His only surviving family, his elderly father Michael in Australia, is too frail to travel and was not at the funeral but was expected to view it via a livestream.
Gary Andrew of the Whau River Catchment Trust addressed Thorpe’s father directly, his voice breaking with emotion.
“We all knew Stephen in different ways. But for Michael Thorpe, watching from Australia, he was a son.”
About 200 people are gathered on the tennis courts, with standing room only. Detective Inspector Glenn Baldwin, the policeman leading investigations into Thorpe’s homicide, is sitting at the back of the service.
Thorpe’s coffin, made from cardboard, is adorned in ferns, flax and other wild flowers.
Andrew explained why the tennis courts had been chosen as a venue - it was Thorpe’s home.
“He was so needlessly and violently taken from us,” Andrew said.
”We need to acknowledge the nature of Stephen’s death. A violent death is unlike any other death. We can’t say things we normally would when they die.”
“The amazing thing about Stephen is that he built and rebuilt his life after every setback.
“He became a highly respected member of an online community and he lived a happy and fulfilling life right until the end.
“I’m going to miss you mate.”
Andrew said Thorpe was “not like anyone else you’d ever met”.
“You have to understand him from the perspective of neurodiversity.
”He had very few possessions. When we were in his flat, everything he owned fit into a small trundler. He was wanting of nothing. He was content. All he needed was his microscope.
”Stephen only wanted to be in a lab somewhere with insects and entomologists.”
The service started with easy-listening live music, with Angelo D’Souza playing accordion arrangements of The Beatles’ Penny Lane, Let it Be, and Here Comes the Sun.
Professor Jacqueline Beggs, of the University of Auckland, said Thorpe was “a teacher in the truest sense”.
“To say that insects were his life is no exaggeration. Without his guidance, many of us would have had our specimens in the unknown category.
“His impact on our community is profound. His legacy will live on in the knowledge he shared. Stephen, your absence leaves a void that cannot be filled.”
Bevan Weir, of Landcare Research, said Thorpe would be memorialised in his contributions to iNaturalist.
Weir brought several graphs and charts showcasing Thorpe’s scientific work: “This incredible breadth of knowledge is just one of the amazing things about him”.
Thorpe had “an incredible scientific legacy”, Weir said.
University colleague Corrine Watt also spoke of Thorpe’s skills and knowledge.
”The day before his death, we were planning another trip for him to finish our project. I know he would be distraught to have left it unfinished for me.

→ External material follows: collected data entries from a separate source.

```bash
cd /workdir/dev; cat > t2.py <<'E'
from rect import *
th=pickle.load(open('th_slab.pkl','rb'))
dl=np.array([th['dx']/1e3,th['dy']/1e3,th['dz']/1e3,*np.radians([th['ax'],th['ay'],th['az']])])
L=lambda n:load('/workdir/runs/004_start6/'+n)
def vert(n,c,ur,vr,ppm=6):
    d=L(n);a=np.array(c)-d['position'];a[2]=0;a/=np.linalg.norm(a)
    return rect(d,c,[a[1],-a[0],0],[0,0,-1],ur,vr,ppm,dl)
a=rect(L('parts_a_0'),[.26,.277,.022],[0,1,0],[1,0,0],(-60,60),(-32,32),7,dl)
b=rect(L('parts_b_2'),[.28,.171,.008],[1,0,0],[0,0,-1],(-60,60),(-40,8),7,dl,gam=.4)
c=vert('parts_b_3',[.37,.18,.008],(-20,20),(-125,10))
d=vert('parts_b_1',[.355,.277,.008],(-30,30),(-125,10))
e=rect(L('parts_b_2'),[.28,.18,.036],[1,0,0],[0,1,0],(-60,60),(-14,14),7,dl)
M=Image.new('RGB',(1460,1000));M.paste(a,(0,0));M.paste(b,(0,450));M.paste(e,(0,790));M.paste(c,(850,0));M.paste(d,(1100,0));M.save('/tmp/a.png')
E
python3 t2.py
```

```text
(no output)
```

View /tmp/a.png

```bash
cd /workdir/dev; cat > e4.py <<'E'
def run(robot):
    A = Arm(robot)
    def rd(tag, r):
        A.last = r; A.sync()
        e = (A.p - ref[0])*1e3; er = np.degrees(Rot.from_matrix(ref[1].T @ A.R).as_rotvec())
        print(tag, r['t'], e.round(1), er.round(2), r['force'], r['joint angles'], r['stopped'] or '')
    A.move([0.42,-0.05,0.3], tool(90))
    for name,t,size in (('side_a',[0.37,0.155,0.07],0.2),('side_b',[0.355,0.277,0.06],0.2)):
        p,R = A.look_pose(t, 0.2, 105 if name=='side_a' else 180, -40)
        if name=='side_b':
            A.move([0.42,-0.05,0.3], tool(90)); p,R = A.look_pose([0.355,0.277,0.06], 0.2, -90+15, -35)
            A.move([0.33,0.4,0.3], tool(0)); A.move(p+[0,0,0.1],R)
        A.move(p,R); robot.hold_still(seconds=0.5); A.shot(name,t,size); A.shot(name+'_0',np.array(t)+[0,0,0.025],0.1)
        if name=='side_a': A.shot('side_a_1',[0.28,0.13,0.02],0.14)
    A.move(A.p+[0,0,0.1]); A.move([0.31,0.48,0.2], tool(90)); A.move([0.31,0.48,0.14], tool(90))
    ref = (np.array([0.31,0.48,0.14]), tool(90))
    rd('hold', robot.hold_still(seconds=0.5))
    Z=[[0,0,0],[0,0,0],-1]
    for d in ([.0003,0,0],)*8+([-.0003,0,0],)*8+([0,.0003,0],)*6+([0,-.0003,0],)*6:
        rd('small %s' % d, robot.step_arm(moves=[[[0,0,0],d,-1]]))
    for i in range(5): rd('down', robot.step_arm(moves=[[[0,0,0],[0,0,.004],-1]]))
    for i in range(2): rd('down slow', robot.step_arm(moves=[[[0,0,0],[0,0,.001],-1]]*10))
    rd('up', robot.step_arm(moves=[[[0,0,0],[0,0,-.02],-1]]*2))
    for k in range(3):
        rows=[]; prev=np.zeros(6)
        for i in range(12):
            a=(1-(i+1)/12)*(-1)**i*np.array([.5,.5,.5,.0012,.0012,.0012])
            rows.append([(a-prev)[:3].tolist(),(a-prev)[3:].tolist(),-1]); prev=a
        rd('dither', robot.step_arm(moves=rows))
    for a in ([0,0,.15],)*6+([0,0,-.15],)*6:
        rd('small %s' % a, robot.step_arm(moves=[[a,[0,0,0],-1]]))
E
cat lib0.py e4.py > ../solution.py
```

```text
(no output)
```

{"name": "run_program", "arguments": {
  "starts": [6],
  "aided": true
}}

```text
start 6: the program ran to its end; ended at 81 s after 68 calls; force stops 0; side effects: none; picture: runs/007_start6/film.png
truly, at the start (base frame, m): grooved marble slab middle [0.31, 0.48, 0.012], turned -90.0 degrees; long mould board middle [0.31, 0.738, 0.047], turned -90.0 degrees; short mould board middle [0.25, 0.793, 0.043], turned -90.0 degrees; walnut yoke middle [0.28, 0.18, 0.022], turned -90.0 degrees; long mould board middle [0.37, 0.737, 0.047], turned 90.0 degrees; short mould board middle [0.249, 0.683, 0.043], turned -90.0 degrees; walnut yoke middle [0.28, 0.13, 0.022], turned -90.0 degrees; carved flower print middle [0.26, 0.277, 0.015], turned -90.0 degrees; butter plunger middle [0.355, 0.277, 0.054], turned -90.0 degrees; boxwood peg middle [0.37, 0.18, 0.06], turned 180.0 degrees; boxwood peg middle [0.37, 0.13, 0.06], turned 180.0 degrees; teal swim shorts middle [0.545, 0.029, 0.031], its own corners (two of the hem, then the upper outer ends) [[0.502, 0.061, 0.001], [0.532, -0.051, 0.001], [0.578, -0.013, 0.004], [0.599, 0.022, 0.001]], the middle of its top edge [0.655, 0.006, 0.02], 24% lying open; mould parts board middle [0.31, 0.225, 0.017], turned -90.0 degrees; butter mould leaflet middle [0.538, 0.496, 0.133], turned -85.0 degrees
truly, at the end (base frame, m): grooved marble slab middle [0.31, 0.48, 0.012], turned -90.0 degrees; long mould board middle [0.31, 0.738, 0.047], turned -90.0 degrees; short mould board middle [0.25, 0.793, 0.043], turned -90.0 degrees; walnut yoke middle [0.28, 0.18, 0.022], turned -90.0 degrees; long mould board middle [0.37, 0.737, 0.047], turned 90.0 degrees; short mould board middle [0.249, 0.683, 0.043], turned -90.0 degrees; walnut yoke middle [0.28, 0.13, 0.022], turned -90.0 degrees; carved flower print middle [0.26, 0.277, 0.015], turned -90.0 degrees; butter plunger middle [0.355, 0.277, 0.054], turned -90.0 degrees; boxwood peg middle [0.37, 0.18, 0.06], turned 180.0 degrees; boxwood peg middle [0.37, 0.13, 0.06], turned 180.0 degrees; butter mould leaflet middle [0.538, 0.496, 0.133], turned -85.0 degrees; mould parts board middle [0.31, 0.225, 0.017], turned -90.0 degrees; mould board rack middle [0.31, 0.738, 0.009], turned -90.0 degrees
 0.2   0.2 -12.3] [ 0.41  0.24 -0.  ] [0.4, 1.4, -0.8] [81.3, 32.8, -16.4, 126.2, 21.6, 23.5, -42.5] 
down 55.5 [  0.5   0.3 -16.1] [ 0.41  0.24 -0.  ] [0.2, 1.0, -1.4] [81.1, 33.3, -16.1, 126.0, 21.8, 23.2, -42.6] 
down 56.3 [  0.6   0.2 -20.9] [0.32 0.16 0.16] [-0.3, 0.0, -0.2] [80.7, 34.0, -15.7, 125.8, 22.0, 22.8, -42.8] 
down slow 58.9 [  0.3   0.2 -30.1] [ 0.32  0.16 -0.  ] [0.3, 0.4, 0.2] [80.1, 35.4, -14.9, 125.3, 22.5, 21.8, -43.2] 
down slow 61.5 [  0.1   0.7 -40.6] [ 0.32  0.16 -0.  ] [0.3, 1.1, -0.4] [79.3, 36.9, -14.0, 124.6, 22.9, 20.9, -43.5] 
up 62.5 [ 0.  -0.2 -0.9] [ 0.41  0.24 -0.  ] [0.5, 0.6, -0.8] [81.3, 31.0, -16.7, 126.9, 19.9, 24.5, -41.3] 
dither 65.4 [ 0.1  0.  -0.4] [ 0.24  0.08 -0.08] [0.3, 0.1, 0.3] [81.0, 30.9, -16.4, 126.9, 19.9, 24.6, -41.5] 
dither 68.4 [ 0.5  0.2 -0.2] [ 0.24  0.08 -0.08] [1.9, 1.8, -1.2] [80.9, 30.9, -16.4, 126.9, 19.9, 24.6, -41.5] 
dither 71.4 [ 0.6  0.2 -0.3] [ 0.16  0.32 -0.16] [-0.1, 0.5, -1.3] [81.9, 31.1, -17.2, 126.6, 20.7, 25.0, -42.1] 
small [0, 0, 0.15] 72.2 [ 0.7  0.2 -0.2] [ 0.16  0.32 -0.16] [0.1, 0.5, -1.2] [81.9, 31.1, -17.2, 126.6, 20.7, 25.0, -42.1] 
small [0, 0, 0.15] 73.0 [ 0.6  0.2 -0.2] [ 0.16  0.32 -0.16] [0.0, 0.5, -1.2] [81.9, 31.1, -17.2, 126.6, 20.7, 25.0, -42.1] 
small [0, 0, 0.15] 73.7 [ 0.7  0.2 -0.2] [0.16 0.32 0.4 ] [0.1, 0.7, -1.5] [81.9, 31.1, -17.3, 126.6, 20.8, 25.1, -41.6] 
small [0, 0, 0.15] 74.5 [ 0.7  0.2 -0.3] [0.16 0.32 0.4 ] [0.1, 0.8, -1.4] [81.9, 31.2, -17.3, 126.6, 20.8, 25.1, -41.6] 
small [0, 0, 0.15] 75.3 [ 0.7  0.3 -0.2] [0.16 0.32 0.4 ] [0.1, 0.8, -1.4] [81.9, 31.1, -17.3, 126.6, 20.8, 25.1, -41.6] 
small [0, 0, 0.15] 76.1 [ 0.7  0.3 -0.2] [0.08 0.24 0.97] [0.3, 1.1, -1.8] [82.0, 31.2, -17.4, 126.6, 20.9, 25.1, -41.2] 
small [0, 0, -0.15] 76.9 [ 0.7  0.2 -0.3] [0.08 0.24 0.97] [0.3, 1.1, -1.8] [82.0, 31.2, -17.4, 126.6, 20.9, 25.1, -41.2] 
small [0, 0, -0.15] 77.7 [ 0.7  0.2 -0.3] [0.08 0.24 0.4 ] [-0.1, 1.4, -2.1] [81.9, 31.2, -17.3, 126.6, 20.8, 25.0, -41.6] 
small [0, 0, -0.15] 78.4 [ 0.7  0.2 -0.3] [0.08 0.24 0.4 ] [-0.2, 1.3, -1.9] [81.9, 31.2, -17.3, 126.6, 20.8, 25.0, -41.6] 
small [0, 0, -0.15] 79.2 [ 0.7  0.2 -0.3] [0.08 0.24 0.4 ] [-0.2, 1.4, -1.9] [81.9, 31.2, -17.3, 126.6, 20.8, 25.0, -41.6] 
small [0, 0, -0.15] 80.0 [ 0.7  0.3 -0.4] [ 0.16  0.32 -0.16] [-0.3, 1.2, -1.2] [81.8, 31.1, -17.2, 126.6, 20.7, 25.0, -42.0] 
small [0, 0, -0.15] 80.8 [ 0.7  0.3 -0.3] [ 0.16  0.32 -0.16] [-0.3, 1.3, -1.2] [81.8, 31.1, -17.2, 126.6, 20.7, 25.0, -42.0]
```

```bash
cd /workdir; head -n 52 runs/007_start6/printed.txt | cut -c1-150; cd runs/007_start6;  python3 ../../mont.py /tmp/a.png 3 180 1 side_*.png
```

”His untimely death is a huge loss.”
Thorpe’s high school best friend, Craig Anglesea, said they bonded as outsiders in college.
”Stephen had a tremendous impact on my life,” Anglesea said.
”He was a very intelligent person, very focused, very opinionated.
”Stephen was the rock I clung to, someone who was confident in himself and loved his life wilfully, by his own choice.
“For me, Stephen will always be part of my life. He was a beer-drinker, a hell-raiser, and he was my mate,” Anglesea said.
The service ended after an hour and a half, with Thorpe’s coffin carried by a hearse on a short procession along the garden path he would take to work every day.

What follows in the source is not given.